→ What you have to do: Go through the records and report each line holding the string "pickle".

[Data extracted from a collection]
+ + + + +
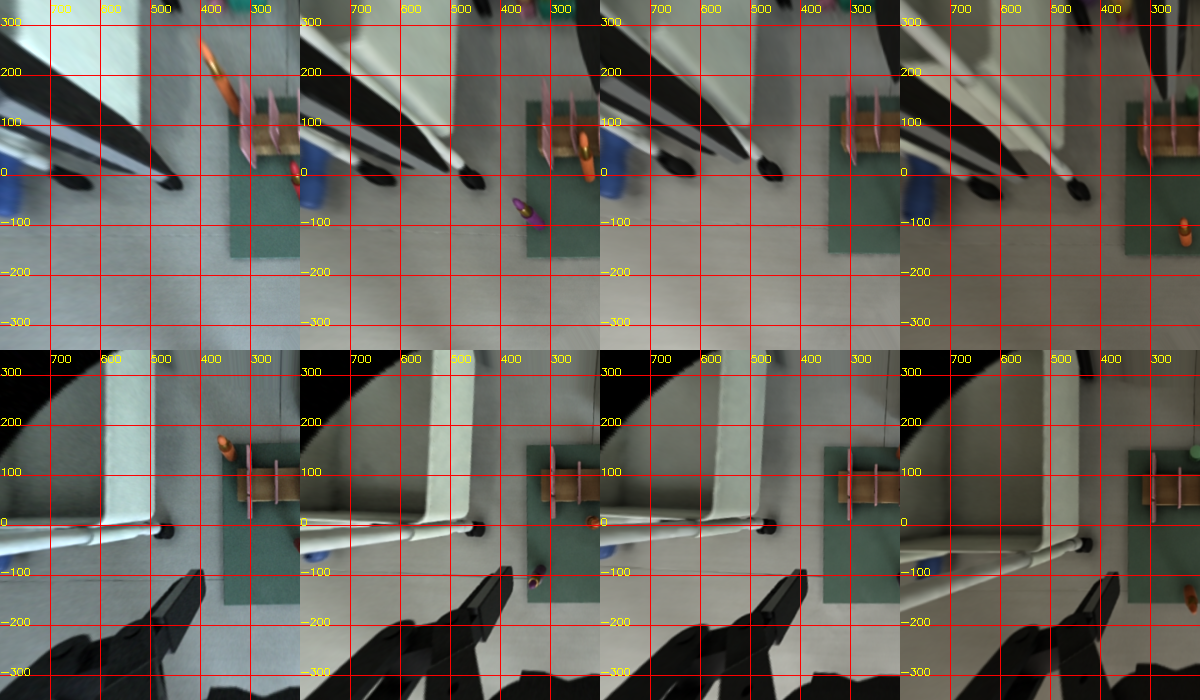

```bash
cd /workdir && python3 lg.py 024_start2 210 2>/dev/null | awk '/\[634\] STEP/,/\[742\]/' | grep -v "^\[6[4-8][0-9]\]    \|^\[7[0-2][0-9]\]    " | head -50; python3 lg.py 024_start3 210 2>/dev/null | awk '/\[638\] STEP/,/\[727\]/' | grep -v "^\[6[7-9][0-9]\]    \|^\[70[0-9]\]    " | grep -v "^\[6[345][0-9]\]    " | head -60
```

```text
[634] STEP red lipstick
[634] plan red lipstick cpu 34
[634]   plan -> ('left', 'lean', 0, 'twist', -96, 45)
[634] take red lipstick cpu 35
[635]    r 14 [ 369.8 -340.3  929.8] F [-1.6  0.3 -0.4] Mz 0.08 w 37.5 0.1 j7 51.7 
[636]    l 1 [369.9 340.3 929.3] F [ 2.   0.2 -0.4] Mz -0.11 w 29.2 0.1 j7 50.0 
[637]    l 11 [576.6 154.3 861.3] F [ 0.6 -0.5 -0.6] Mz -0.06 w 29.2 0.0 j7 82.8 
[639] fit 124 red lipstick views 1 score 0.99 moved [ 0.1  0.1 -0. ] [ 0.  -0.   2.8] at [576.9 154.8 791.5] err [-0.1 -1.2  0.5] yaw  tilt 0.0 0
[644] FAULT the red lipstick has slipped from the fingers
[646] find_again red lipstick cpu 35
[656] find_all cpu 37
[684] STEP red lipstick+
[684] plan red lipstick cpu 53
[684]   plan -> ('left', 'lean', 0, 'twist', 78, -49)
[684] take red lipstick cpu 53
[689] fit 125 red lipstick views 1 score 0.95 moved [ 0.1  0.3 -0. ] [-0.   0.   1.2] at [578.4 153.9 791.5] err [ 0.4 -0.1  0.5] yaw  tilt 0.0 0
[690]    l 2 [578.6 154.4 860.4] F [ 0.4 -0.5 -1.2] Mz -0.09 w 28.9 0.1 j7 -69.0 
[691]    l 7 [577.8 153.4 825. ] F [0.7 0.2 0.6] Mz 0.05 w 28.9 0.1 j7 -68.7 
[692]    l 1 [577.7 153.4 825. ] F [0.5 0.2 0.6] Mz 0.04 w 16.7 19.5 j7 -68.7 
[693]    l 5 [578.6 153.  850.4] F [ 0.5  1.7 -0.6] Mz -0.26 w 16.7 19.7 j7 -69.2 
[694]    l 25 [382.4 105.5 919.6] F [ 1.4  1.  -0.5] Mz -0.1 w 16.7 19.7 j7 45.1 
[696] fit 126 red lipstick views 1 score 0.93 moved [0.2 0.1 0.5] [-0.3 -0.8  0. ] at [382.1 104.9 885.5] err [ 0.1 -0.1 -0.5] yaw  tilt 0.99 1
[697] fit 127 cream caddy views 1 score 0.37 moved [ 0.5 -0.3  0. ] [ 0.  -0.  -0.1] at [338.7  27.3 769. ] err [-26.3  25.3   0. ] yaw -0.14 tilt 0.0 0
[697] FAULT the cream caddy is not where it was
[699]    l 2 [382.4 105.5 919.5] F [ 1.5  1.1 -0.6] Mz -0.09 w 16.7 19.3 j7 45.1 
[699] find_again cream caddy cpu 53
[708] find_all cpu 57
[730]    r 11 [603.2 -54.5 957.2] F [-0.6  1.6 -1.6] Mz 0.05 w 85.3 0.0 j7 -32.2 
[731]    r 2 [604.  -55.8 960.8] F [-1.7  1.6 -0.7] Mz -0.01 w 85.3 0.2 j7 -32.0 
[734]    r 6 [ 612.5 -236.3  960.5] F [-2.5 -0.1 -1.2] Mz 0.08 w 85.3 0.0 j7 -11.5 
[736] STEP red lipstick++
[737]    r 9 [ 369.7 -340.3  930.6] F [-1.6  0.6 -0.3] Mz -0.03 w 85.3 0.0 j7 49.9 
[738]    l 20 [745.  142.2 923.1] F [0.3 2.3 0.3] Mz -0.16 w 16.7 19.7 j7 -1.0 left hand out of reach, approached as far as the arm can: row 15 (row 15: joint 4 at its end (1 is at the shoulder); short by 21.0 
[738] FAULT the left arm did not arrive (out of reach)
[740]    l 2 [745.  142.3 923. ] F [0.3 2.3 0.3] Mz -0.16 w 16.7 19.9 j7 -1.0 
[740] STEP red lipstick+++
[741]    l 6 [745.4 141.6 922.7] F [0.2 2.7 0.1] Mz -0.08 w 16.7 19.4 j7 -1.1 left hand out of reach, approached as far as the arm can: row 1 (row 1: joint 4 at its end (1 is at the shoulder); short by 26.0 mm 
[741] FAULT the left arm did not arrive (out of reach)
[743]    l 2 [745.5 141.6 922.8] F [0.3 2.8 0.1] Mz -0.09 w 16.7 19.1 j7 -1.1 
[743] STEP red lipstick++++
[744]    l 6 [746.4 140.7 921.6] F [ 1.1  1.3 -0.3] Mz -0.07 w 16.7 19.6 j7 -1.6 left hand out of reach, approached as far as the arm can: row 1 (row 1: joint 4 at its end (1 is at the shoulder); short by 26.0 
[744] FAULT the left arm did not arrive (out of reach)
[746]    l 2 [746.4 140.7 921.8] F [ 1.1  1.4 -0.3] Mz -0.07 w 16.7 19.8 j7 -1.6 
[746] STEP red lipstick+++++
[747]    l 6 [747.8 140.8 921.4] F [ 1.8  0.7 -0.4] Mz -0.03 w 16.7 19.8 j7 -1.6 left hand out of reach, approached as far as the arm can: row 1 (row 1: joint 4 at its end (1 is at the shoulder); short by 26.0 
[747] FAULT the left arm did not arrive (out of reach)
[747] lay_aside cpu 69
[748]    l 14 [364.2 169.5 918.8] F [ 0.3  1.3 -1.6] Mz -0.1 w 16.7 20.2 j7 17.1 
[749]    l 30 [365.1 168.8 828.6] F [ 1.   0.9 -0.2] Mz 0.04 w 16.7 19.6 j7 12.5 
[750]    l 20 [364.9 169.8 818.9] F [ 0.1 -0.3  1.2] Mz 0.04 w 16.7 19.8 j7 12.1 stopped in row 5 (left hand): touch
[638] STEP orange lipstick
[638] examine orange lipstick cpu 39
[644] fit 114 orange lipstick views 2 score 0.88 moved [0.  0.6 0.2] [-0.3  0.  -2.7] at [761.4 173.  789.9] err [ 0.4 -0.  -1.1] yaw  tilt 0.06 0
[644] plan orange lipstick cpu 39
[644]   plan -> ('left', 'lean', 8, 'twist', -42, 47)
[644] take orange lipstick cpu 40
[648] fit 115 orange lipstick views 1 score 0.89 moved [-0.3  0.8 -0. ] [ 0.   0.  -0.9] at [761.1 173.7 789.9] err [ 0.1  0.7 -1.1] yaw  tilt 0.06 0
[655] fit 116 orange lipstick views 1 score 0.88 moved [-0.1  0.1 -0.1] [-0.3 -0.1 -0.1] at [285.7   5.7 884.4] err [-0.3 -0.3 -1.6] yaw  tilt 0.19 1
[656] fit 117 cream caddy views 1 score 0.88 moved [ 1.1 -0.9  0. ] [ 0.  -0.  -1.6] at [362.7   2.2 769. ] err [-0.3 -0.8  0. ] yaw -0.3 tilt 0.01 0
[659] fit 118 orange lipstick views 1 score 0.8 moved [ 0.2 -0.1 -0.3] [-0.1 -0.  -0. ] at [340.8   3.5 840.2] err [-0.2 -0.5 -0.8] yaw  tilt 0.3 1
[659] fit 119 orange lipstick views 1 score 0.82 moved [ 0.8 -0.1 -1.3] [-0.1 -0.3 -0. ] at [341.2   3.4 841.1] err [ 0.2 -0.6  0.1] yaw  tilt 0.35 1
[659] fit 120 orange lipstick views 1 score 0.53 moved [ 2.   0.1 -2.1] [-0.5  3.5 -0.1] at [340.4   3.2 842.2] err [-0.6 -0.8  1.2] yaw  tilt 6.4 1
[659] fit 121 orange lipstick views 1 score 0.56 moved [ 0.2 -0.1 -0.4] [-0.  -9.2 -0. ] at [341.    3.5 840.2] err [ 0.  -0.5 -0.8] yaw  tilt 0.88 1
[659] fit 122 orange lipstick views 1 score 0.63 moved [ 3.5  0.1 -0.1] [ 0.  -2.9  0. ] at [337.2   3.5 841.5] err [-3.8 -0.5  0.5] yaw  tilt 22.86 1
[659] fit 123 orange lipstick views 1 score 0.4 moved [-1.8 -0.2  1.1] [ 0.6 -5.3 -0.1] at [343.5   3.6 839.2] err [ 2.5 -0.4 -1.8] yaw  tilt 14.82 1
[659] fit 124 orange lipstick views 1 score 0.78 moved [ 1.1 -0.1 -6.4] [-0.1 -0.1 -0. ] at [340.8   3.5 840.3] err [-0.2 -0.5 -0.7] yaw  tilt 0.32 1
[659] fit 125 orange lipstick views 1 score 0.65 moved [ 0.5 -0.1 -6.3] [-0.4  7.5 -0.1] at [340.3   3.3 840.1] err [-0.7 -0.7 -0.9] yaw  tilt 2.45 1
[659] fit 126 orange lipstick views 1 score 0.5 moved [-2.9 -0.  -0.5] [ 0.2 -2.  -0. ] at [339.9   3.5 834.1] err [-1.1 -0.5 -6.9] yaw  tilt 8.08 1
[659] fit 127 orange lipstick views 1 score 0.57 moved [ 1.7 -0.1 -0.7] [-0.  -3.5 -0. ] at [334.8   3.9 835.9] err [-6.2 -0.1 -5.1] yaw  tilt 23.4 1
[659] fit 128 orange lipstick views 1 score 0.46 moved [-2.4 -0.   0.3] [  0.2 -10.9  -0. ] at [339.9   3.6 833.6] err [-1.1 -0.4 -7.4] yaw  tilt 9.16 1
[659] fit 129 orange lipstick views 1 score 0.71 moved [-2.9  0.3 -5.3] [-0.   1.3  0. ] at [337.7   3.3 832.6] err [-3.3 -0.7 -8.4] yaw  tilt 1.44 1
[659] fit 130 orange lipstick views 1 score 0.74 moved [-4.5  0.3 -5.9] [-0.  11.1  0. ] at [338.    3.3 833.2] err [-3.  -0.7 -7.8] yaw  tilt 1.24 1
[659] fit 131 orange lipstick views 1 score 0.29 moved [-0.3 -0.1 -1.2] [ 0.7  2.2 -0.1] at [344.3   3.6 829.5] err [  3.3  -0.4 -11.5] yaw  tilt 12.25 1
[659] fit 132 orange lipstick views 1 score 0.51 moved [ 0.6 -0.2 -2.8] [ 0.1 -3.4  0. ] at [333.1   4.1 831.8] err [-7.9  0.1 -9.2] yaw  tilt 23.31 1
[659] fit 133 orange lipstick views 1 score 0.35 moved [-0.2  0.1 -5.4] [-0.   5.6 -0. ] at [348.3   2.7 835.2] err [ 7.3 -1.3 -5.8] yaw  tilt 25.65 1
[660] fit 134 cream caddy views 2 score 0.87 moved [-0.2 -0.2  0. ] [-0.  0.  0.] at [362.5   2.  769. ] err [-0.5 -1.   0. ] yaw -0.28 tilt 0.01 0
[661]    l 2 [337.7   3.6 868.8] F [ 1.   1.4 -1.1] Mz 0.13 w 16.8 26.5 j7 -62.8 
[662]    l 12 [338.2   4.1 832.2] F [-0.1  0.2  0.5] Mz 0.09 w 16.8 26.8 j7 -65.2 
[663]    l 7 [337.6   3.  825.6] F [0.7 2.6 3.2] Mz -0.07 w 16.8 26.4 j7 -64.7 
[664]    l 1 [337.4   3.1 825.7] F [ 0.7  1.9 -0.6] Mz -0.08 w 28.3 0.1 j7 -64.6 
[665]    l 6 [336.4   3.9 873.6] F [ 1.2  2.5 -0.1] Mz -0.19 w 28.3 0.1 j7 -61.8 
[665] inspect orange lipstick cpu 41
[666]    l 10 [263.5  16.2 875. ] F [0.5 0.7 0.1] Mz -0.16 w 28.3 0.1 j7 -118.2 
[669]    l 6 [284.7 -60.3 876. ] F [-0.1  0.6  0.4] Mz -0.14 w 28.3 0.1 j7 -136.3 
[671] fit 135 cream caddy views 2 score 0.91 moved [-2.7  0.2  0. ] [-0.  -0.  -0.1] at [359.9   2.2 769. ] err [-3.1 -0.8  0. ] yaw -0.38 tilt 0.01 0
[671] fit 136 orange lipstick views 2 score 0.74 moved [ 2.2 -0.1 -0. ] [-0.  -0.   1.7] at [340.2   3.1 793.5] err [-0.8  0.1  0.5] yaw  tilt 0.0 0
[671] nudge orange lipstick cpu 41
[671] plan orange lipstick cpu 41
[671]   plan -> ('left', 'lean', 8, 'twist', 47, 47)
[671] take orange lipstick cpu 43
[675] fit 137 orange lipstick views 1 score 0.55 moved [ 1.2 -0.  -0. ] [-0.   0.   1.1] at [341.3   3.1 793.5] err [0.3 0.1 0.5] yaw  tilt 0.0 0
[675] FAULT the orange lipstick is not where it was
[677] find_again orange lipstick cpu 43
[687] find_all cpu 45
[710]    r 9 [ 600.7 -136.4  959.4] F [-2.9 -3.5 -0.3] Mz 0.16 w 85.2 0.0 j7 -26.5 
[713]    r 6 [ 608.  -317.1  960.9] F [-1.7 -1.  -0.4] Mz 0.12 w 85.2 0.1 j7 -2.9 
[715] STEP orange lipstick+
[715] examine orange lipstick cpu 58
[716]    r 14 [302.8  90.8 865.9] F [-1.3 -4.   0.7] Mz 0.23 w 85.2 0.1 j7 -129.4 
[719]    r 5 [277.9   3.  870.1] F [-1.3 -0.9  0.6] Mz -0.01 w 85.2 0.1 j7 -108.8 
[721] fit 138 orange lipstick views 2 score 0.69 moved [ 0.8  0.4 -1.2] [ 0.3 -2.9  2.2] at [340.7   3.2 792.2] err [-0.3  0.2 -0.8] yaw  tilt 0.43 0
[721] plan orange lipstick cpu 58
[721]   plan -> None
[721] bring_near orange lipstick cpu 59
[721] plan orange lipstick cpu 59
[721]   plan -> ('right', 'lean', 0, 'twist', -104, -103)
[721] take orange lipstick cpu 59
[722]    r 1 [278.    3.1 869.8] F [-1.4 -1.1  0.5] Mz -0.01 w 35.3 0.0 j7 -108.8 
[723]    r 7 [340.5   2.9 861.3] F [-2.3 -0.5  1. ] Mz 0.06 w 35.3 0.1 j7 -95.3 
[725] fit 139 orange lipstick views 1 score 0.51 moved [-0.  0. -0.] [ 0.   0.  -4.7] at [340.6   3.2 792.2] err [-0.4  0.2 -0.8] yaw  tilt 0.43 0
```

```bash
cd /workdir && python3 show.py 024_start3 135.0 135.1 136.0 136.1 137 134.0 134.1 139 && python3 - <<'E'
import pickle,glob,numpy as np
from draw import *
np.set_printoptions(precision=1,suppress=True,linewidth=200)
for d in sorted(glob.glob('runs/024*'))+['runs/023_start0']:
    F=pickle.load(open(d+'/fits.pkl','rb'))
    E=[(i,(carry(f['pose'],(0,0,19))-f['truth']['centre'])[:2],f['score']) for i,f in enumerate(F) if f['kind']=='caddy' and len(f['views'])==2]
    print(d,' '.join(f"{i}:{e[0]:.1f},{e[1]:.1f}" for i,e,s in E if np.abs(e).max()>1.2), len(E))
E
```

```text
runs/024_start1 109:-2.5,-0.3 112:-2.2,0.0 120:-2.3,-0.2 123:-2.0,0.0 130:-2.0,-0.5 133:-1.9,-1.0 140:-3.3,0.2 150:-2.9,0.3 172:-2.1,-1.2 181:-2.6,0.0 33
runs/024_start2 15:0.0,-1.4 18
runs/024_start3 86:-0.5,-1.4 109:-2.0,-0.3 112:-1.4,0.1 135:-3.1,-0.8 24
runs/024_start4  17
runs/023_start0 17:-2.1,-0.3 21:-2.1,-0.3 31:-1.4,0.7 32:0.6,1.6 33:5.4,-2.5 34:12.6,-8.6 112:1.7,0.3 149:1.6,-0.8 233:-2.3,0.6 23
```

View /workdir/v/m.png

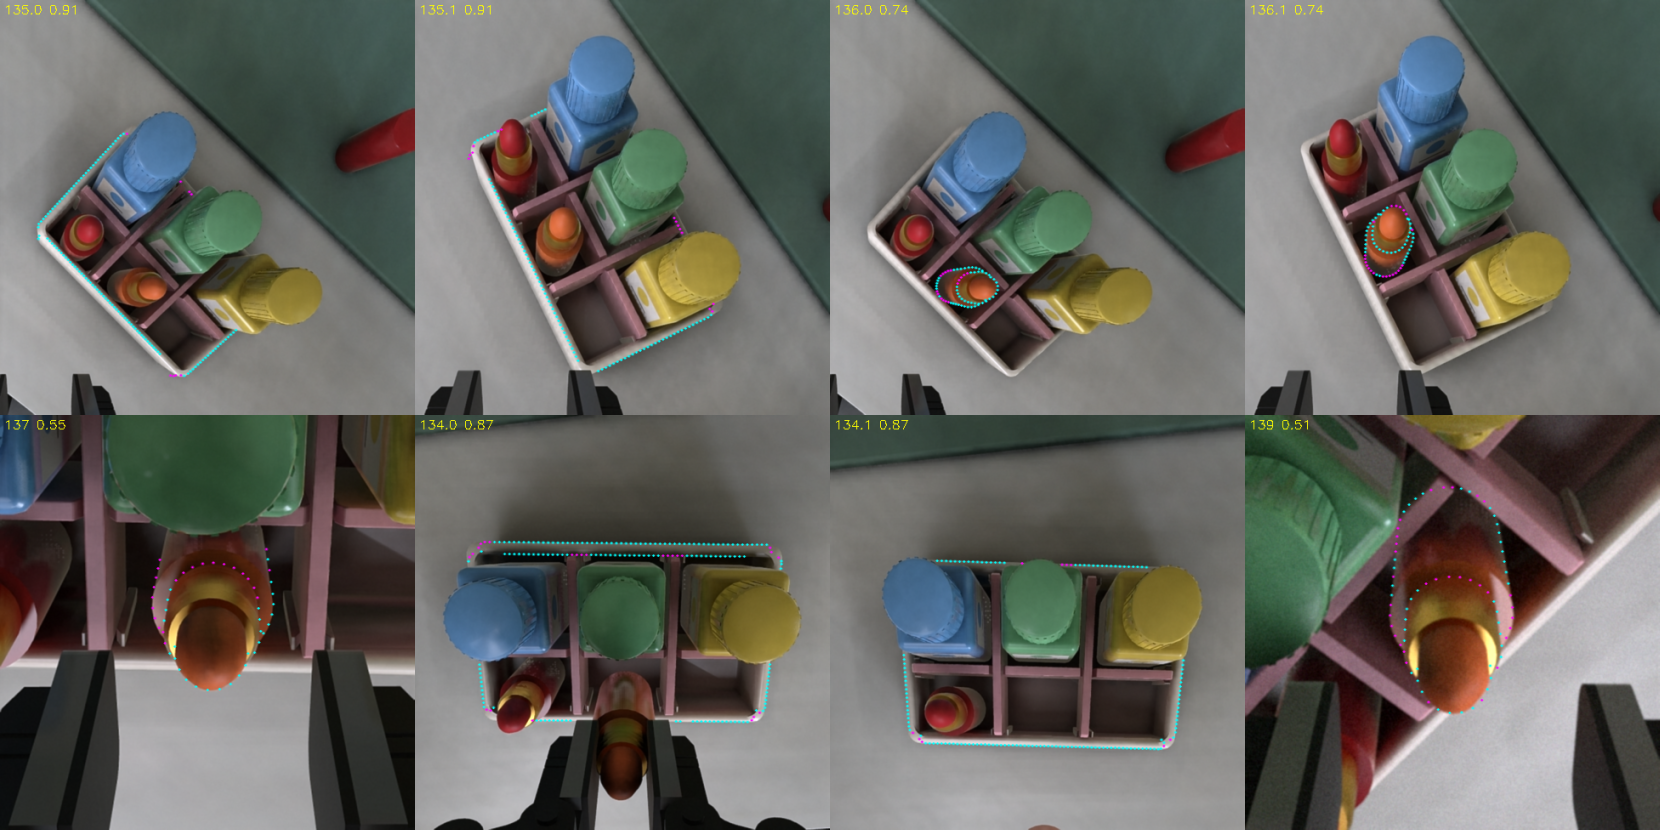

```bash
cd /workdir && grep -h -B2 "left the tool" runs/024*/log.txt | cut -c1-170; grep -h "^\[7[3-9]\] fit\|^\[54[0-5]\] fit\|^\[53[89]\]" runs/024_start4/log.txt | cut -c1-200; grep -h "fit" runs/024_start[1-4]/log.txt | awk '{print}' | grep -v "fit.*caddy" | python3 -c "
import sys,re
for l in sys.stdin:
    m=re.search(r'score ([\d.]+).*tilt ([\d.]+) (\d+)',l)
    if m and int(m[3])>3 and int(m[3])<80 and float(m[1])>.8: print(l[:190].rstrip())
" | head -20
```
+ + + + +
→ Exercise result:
import pickle,glob,numpy as np
    F=pickle.load(open(d+'/fits.pkl','rb'))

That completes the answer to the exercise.